Untuk tim yang oleh sebagian besar ultras-nya di Italia dianggap tak lebih layak dari sebuah makan siang, kita sepakati saja, Inter Milan kini berjalan mengakhiri musim dengan status pecundang yang ironisnya, membuat musim Arsenal dan Manchester United yang buruk, jadi terlihat sedikit lebih baik.

Padahal, Arsenal berpeluang besar gagal lolos ke Liga Champions Eropa untuk pertama kalinya dalam 20 tahun terakhir. Sedangkan United, terancam mendapat pemotongan dana sponsor dari Adidas bila gagal juara di Liga Europa dan tak mampu lolos ke Liga Champions. Secara gengsi dan finansial, nasib buruk yang membayangi dua tim Inggris ini tampak pelik, namun ketika menengok betapa sekaratnya Inter Milan di Serie A, kita boleh bilang bahwa Arsenal dan United sudah sepantasnya bersyukur.

Kadang, pepatah memang ada benarnya.
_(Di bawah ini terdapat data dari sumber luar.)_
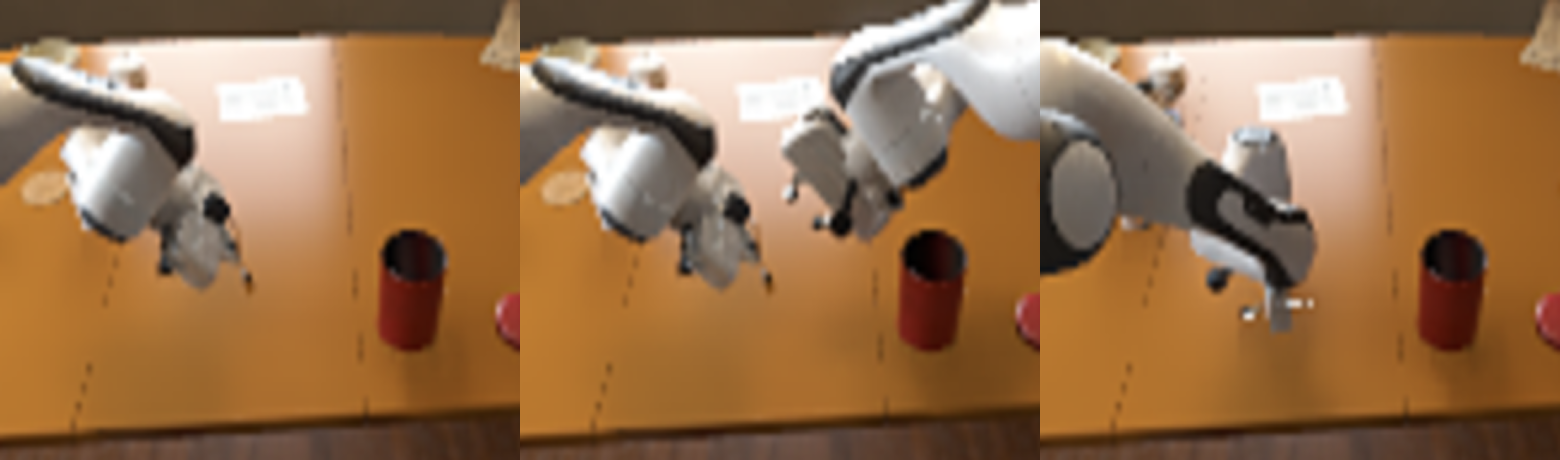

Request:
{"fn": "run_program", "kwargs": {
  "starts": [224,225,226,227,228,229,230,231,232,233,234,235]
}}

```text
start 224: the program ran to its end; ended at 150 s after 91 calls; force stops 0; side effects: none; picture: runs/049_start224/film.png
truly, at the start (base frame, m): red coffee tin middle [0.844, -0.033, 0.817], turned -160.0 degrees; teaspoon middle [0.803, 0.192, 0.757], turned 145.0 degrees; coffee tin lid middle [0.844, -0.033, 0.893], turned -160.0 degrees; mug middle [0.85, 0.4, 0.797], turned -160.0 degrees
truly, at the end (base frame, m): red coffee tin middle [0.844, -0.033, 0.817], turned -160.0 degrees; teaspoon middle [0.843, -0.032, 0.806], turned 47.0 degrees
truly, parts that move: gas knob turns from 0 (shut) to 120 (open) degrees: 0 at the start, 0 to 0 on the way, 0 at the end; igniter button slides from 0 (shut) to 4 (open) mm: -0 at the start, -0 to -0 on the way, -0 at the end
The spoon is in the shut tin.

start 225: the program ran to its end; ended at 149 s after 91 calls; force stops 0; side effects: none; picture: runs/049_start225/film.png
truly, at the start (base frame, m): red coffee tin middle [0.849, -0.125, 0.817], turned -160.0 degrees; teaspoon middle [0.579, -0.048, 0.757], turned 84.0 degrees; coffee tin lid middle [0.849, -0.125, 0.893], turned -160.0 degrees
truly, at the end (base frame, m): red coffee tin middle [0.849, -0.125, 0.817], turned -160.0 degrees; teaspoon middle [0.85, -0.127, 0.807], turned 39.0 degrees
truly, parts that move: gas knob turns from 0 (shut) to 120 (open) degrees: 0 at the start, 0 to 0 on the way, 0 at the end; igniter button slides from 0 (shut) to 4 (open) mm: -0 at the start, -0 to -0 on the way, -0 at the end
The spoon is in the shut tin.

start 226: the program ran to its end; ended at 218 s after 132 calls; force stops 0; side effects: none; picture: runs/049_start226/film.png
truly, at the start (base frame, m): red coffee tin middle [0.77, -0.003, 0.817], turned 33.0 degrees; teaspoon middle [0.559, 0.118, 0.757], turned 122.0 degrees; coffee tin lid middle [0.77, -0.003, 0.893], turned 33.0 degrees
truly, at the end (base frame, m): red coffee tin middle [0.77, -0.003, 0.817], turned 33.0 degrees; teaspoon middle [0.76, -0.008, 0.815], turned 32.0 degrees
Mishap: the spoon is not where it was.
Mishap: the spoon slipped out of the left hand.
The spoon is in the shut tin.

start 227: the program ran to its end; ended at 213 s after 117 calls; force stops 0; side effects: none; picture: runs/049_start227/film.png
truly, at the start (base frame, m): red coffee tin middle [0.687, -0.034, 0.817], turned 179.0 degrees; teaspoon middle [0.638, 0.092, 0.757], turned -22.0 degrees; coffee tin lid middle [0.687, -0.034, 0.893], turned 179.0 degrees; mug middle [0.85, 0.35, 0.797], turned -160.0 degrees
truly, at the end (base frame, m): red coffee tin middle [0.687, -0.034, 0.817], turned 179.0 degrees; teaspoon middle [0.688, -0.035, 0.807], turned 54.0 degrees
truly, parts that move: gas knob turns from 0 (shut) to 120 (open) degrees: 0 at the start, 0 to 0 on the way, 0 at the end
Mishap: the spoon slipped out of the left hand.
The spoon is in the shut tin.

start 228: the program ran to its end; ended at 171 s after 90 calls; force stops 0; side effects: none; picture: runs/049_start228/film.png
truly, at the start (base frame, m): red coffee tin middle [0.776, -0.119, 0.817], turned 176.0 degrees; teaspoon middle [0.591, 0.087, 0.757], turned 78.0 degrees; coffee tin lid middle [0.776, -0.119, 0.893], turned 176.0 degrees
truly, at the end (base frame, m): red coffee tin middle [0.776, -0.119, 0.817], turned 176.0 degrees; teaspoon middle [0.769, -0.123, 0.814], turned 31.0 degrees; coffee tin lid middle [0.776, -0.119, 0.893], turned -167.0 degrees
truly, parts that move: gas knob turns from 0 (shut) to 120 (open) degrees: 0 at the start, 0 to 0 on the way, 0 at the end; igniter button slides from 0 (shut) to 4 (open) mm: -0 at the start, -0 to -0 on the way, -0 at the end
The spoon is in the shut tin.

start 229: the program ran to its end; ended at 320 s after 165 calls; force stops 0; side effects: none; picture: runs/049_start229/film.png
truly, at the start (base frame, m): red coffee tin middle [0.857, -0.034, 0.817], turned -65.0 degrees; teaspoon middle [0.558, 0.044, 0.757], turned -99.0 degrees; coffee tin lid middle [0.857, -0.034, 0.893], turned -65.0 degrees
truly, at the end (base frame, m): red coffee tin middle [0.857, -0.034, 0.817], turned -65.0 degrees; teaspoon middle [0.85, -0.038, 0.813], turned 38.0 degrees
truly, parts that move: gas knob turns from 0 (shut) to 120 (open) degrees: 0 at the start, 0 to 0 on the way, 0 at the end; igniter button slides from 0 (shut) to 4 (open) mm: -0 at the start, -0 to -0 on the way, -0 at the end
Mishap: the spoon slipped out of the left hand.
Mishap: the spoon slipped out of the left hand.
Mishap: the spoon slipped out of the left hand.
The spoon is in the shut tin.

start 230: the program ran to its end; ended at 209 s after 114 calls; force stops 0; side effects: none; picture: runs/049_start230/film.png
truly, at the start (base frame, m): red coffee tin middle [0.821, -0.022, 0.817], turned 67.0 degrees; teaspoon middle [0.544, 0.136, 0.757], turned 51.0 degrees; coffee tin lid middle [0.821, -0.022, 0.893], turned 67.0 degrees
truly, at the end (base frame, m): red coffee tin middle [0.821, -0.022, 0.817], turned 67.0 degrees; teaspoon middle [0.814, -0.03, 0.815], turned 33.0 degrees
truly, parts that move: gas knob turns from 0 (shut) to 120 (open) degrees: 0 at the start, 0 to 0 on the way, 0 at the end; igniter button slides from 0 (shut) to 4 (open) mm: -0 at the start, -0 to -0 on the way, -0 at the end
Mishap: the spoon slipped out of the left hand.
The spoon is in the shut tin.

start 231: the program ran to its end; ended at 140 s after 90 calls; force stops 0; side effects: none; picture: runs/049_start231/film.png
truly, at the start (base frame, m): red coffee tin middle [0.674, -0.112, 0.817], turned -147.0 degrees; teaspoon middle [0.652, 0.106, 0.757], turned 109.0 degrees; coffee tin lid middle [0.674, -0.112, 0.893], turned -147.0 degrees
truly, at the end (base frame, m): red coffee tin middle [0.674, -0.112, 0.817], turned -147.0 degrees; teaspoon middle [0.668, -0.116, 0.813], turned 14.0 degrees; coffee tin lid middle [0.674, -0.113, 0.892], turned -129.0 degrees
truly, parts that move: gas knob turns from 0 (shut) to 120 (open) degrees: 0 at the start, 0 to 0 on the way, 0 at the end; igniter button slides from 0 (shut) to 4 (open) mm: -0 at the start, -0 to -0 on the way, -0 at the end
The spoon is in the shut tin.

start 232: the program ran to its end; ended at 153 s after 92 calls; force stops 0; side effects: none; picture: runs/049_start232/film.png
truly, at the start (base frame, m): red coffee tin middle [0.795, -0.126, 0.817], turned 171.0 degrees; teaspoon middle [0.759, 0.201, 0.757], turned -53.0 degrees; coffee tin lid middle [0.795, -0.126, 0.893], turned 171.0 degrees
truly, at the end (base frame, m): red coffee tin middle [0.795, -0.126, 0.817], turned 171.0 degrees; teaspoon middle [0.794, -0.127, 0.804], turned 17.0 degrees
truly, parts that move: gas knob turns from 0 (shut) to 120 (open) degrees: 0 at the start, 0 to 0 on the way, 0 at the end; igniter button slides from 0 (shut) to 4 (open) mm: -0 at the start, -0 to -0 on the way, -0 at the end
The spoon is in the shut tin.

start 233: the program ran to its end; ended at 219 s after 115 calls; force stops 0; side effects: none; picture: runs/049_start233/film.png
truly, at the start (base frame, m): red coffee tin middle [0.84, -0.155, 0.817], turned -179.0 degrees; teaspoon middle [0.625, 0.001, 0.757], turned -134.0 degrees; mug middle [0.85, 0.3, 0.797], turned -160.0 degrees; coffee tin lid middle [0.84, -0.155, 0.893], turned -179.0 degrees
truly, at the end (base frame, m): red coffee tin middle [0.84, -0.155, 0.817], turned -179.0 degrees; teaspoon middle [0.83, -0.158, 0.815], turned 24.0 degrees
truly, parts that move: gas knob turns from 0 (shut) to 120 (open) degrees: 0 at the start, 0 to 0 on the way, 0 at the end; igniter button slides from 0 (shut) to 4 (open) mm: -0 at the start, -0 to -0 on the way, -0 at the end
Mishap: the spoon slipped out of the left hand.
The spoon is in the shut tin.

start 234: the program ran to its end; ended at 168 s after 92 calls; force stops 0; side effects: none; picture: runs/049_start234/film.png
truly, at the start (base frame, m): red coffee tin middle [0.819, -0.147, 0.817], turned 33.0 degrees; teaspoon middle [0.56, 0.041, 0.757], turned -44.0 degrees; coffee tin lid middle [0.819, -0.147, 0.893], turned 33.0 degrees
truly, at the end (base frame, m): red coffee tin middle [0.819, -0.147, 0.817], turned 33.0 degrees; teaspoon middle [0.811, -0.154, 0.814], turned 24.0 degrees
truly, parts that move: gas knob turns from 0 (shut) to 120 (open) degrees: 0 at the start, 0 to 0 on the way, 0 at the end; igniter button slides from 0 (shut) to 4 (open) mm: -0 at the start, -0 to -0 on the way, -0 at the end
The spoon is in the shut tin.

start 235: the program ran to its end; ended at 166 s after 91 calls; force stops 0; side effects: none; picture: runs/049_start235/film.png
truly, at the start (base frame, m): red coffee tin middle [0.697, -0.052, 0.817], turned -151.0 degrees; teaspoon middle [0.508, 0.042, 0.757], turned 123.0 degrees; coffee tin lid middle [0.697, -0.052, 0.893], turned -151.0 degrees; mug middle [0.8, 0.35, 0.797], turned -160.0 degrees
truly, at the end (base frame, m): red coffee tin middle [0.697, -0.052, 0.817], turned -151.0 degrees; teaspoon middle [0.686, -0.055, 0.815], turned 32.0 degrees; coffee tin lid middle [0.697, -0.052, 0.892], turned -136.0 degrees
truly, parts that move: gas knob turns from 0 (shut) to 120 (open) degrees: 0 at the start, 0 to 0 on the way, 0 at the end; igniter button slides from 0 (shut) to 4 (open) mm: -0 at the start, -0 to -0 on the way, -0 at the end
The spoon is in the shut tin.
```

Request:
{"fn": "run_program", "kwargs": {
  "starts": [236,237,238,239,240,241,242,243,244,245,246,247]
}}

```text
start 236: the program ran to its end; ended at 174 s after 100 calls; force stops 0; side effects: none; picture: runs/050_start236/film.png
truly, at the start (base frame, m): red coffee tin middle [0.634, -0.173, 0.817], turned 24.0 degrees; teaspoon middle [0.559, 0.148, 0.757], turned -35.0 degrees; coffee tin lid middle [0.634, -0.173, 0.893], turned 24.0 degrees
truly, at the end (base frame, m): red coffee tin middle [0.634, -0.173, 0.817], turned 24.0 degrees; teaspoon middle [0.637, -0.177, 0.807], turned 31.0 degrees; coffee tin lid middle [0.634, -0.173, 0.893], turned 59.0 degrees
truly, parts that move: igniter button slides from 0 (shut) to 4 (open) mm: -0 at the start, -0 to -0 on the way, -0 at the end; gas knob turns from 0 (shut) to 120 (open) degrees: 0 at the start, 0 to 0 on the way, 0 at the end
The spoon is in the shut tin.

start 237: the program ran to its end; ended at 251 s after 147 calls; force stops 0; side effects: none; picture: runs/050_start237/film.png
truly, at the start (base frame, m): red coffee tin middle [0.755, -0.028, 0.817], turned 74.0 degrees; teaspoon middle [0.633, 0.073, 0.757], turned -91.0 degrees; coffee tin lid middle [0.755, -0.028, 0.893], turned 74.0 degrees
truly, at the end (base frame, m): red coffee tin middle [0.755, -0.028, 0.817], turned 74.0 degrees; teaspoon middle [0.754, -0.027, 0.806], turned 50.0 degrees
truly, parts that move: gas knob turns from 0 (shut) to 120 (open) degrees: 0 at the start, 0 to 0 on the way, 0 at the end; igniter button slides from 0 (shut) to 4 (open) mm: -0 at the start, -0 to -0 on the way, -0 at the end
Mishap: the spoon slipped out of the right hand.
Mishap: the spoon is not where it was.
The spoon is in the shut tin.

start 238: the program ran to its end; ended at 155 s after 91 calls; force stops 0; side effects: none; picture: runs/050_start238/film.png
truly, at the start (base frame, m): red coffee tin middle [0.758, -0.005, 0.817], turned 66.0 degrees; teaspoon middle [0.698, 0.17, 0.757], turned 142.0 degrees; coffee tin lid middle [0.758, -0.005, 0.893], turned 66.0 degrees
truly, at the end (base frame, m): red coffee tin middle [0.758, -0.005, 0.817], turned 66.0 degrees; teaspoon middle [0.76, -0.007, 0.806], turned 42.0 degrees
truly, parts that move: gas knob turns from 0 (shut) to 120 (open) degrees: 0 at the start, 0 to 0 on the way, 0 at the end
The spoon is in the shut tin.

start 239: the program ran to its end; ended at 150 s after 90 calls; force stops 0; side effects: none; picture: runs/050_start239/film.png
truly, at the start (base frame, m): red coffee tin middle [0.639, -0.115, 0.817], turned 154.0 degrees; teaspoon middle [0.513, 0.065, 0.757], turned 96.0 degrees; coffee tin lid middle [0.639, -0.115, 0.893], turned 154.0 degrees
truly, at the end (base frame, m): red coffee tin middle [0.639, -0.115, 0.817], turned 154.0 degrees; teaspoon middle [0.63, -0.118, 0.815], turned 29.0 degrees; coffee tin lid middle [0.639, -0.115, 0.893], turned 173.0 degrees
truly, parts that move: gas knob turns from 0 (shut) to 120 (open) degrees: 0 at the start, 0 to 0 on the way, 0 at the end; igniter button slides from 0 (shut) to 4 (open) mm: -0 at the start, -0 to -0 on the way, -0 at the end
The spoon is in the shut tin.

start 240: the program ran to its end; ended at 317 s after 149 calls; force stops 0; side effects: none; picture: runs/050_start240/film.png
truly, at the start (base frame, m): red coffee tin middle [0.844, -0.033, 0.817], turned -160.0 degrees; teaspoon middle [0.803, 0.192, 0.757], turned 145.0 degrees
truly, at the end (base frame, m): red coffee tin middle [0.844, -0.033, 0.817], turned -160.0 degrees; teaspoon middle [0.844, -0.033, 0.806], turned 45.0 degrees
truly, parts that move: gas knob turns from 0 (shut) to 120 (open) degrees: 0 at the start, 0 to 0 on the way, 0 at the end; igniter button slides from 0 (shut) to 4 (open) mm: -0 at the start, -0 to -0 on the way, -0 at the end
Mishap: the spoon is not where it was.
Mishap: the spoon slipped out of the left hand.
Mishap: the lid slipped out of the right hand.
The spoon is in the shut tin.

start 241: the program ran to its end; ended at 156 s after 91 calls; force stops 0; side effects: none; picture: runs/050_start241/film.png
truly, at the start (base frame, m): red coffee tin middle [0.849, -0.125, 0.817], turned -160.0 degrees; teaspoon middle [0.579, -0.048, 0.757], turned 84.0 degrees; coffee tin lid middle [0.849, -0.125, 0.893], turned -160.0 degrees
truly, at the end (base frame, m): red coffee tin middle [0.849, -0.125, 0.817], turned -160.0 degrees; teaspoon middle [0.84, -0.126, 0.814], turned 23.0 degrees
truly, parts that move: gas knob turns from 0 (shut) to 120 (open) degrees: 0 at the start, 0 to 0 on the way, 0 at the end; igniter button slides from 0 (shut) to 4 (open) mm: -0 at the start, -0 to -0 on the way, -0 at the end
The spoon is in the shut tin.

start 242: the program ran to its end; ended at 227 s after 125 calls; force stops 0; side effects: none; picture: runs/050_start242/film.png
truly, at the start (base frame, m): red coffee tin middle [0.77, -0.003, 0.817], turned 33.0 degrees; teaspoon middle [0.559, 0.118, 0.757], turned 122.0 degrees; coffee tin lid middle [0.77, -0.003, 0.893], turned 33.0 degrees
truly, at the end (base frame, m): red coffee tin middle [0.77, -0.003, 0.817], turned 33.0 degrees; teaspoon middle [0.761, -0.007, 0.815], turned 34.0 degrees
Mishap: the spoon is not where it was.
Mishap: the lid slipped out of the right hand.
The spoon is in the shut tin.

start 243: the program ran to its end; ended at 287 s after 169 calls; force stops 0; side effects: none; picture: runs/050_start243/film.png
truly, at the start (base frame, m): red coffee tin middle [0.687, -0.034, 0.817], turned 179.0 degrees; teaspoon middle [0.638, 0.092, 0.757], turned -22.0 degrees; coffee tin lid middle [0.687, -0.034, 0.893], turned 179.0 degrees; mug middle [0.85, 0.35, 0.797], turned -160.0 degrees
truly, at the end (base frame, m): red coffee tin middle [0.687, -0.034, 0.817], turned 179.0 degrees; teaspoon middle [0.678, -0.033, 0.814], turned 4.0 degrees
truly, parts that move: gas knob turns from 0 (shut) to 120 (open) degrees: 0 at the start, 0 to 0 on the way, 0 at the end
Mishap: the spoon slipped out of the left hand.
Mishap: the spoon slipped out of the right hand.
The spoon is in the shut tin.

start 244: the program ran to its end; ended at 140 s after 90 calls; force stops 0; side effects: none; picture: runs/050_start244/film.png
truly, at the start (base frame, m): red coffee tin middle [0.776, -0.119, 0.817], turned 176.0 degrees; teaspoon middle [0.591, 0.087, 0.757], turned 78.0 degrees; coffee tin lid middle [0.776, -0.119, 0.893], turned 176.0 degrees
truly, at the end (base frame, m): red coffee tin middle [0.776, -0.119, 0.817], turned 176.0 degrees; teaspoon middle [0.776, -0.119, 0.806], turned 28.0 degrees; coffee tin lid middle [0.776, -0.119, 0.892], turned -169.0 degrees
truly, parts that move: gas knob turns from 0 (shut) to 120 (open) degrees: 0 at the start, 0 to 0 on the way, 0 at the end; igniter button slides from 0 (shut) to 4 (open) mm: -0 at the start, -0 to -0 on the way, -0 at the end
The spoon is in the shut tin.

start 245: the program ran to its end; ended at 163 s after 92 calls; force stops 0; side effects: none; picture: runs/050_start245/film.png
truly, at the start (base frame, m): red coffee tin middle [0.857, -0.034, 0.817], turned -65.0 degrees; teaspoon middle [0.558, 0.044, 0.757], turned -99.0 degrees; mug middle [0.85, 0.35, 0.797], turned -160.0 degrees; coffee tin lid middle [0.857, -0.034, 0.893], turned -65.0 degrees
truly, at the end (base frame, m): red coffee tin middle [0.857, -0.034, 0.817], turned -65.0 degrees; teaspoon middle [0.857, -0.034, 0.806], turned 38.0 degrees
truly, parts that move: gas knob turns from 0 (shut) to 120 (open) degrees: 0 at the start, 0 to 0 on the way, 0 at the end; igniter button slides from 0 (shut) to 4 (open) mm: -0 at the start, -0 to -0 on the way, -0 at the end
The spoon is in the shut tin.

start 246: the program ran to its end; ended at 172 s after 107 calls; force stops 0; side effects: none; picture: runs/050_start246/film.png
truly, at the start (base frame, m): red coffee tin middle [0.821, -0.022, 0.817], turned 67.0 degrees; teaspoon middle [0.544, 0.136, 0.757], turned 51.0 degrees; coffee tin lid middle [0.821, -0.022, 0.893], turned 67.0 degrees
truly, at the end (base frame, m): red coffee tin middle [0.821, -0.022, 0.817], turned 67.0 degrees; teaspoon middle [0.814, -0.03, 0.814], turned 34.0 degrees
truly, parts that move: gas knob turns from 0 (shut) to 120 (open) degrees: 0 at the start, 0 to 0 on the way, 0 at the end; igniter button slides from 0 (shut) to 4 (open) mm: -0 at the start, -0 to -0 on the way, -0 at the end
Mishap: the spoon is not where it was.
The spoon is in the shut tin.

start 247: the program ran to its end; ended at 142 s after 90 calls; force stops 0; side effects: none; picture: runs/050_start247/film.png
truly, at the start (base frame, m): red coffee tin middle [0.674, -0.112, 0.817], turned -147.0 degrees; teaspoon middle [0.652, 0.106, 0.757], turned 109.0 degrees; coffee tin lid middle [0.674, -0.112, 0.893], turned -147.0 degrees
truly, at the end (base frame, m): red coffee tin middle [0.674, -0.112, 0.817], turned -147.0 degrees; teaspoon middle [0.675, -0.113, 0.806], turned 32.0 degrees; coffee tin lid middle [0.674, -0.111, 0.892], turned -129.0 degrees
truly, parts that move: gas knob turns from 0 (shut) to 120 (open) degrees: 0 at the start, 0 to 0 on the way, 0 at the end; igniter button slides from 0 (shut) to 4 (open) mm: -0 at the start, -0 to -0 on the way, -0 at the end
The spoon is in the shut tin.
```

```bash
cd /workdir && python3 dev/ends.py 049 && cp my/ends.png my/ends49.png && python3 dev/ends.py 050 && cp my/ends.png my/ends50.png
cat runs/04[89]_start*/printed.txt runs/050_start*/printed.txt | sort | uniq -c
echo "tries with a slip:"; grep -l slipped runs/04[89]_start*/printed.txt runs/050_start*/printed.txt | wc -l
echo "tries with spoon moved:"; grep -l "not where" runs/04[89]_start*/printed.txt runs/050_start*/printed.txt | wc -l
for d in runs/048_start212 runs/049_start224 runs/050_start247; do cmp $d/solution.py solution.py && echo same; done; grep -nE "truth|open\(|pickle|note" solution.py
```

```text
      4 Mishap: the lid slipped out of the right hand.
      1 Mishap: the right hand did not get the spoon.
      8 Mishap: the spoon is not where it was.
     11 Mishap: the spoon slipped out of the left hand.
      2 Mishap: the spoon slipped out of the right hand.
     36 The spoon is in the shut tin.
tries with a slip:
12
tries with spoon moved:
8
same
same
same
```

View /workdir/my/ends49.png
Kita memang perlu sesekali menengok ke bawah untuk bersyukur bahwa apa yang kita alami dan miliki saat ini, jauh lebih baik daripada apa yang dimiliki dan dialami beberapa orang di bawah kita.

Dan untuk alasan itulah, saya perlu menuliskan kalimat ini dengan tulus: Terima kasih, Inter Milan.